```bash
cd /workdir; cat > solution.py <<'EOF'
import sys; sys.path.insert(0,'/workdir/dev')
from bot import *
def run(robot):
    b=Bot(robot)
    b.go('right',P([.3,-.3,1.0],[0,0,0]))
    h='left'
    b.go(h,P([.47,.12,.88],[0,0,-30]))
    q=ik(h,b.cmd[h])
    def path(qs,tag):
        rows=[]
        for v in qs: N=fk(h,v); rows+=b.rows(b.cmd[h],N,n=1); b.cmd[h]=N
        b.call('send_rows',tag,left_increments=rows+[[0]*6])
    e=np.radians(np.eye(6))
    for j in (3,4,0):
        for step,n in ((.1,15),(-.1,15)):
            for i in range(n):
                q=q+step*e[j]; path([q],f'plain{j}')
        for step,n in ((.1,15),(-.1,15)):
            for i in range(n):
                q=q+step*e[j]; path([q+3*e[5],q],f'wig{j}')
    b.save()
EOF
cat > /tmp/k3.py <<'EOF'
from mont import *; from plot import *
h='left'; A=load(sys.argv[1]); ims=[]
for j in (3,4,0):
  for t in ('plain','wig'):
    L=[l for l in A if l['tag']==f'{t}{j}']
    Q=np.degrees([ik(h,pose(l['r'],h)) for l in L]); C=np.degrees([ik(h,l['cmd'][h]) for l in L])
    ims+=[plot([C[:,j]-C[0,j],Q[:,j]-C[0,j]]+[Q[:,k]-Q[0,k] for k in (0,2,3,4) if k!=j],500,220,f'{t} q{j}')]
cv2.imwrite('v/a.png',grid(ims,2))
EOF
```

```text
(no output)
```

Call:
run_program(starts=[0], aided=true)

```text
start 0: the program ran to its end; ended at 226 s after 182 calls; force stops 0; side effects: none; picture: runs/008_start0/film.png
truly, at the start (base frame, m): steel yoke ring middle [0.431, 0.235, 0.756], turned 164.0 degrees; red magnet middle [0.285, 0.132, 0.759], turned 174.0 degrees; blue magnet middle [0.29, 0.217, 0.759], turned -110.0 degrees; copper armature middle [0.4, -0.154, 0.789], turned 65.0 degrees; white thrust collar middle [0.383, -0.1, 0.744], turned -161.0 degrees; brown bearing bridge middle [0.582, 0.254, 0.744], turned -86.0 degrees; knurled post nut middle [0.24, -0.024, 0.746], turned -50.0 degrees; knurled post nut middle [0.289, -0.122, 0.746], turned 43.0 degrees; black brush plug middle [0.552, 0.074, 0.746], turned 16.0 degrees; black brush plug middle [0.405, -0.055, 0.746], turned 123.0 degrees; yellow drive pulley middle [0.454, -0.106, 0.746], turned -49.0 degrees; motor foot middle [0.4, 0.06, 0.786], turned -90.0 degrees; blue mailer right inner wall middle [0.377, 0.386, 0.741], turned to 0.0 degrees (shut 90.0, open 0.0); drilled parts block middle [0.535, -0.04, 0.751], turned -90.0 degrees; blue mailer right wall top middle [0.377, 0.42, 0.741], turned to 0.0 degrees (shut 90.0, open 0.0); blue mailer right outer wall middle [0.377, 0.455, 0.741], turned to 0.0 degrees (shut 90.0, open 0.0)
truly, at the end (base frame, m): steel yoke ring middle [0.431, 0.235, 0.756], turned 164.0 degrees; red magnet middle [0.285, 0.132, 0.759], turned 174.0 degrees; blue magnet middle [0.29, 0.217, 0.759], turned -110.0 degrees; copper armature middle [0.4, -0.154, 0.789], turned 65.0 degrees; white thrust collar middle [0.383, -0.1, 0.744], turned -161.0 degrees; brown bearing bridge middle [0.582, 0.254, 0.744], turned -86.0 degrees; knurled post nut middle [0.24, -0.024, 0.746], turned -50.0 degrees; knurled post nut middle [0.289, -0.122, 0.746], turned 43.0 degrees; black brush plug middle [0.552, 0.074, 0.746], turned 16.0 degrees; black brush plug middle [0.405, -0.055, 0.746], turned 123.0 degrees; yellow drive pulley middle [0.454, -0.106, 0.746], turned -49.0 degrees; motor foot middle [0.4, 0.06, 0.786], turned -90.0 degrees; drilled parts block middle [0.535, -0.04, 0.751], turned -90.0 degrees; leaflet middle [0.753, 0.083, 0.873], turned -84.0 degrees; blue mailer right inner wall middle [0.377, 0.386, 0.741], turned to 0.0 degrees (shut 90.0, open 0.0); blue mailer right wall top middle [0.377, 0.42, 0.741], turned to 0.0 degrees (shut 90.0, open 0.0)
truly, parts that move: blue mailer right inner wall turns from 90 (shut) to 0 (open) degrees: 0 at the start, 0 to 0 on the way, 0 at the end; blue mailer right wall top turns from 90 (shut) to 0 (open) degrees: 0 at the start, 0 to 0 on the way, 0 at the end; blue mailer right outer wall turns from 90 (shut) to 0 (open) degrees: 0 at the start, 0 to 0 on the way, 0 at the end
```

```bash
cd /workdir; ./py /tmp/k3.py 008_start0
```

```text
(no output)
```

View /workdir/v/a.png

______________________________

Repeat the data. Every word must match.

```bash
cd /workdir; cat > solution.py <<'EOF'
import sys; sys.path.insert(0,'/workdir/dev')
from bot import *
def run(robot):
    b=Bot(robot)
    b.go('right',P([.3,-.3,1.0],[0,0,0]))
    h='left'
    b.go(h,P([.47,.12,.88],[0,0,-30]))
    q=ik(h,b.cmd[h])
    def path(qs,tag):
        rows=[]
        for v in qs: N=fk(h,v); rows+=b.rows(b.cmd[h],N,n=1); b.cmd[h]=N
        b.call('send_rows',tag,left_increments=rows+[[0]*6])
    e=np.radians(np.eye(6))
    for j in (3,4,0):
        for step,n in ((.1,15),(-.1,15)):
            for i in range(n):
                q=q+step*e[j]; path([q],f'plain{j}')
        for step,n in ((.1,15),(-.1,15)):
            for i in range(n):
                q=q+step*e[j]; path([q+3*e[5],q],f'wig{j}')
    b.save()
EOF
cat > /tmp/k3.py <<'EOF'
from mont import *; from plot import *
h='left'; A=load(sys.argv[1]); ims=[]
for j in (3,4,0):
  for t in ('plain','wig'):
    L=[l for l in A if l['tag']==f'{t}{j}']
    Q=np.degrees([ik(h,pose(l['r'],h)) for l in L]); C=np.degrees([ik(h,l['cmd'][h]) for l in L])
    ims+=[plot([C[:,j]-C[0,j],Q[:,j]-C[0,j]]+[Q[:,k]-Q[0,k] for k in (0,2,3,4) if k!=j],500,220,f'{t} q{j}')]
cv2.imwrite('v/a.png',grid(ims,2))
EOF
```

```text
(no output)
```

Call:
run_program(starts=[0], aided=true)

```text
start 0: the program ran to its end; ended at 226 s after 182 calls; force stops 0; side effects: none; picture: runs/008_start0/film.png
truly, at the start (base frame, m): steel yoke ring middle [0.431, 0.235, 0.756], turned 164.0 degrees; red magnet middle [0.285, 0.132, 0.759], turned 174.0 degrees; blue magnet middle [0.29, 0.217, 0.759], turned -110.0 degrees; copper armature middle [0.4, -0.154, 0.789], turned 65.0 degrees; white thrust collar middle [0.383, -0.1, 0.744], turned -161.0 degrees; brown bearing bridge middle [0.582, 0.254, 0.744], turned -86.0 degrees; knurled post nut middle [0.24, -0.024, 0.746], turned -50.0 degrees; knurled post nut middle [0.289, -0.122, 0.746], turned 43.0 degrees; black brush plug middle [0.552, 0.074, 0.746], turned 16.0 degrees; black brush plug middle [0.405, -0.055, 0.746], turned 123.0 degrees; yellow drive pulley middle [0.454, -0.106, 0.746], turned -49.0 degrees; motor foot middle [0.4, 0.06, 0.786], turned -90.0 degrees; blue mailer right inner wall middle [0.377, 0.386, 0.741], turned to 0.0 degrees (shut 90.0, open 0.0); drilled parts block middle [0.535, -0.04, 0.751], turned -90.0 degrees; blue mailer right wall top middle [0.377, 0.42, 0.741], turned to 0.0 degrees (shut 90.0, open 0.0); blue mailer right outer wall middle [0.377, 0.455, 0.741], turned to 0.0 degrees (shut 90.0, open 0.0)
truly, at the end (base frame, m): steel yoke ring middle [0.431, 0.235, 0.756], turned 164.0 degrees; red magnet middle [0.285, 0.132, 0.759], turned 174.0 degrees; blue magnet middle [0.29, 0.217, 0.759], turned -110.0 degrees; copper armature middle [0.4, -0.154, 0.789], turned 65.0 degrees; white thrust collar middle [0.383, -0.1, 0.744], turned -161.0 degrees; brown bearing bridge middle [0.582, 0.254, 0.744], turned -86.0 degrees; knurled post nut middle [0.24, -0.024, 0.746], turned -50.0 degrees; knurled post nut middle [0.289, -0.122, 0.746], turned 43.0 degrees; black brush plug middle [0.552, 0.074, 0.746], turned 16.0 degrees; black brush plug middle [0.405, -0.055, 0.746], turned 123.0 degrees; yellow drive pulley middle [0.454, -0.106, 0.746], turned -49.0 degrees; motor foot middle [0.4, 0.06, 0.786], turned -90.0 degrees; drilled parts block middle [0.535, -0.04, 0.751], turned -90.0 degrees; leaflet middle [0.753, 0.083, 0.873], turned -84.0 degrees; blue mailer right inner wall middle [0.377, 0.386, 0.741], turned to 0.0 degrees (shut 90.0, open 0.0); blue mailer right wall top middle [0.377, 0.42, 0.741], turned to 0.0 degrees (shut 90.0, open 0.0)
truly, parts that move: blue mailer right inner wall turns from 90 (shut) to 0 (open) degrees: 0 at the start, 0 to 0 on the way, 0 at the end; blue mailer right wall top turns from 90 (shut) to 0 (open) degrees: 0 at the start, 0 to 0 on the way, 0 at the end; blue mailer right outer wall turns from 90 (shut) to 0 (open) degrees: 0 at the start, 0 to 0 on the way, 0 at the end
```

```bash
cd /workdir; ./py /tmp/k3.py 008_start0
```

```text
(no output)
```

View /workdir/v/a.png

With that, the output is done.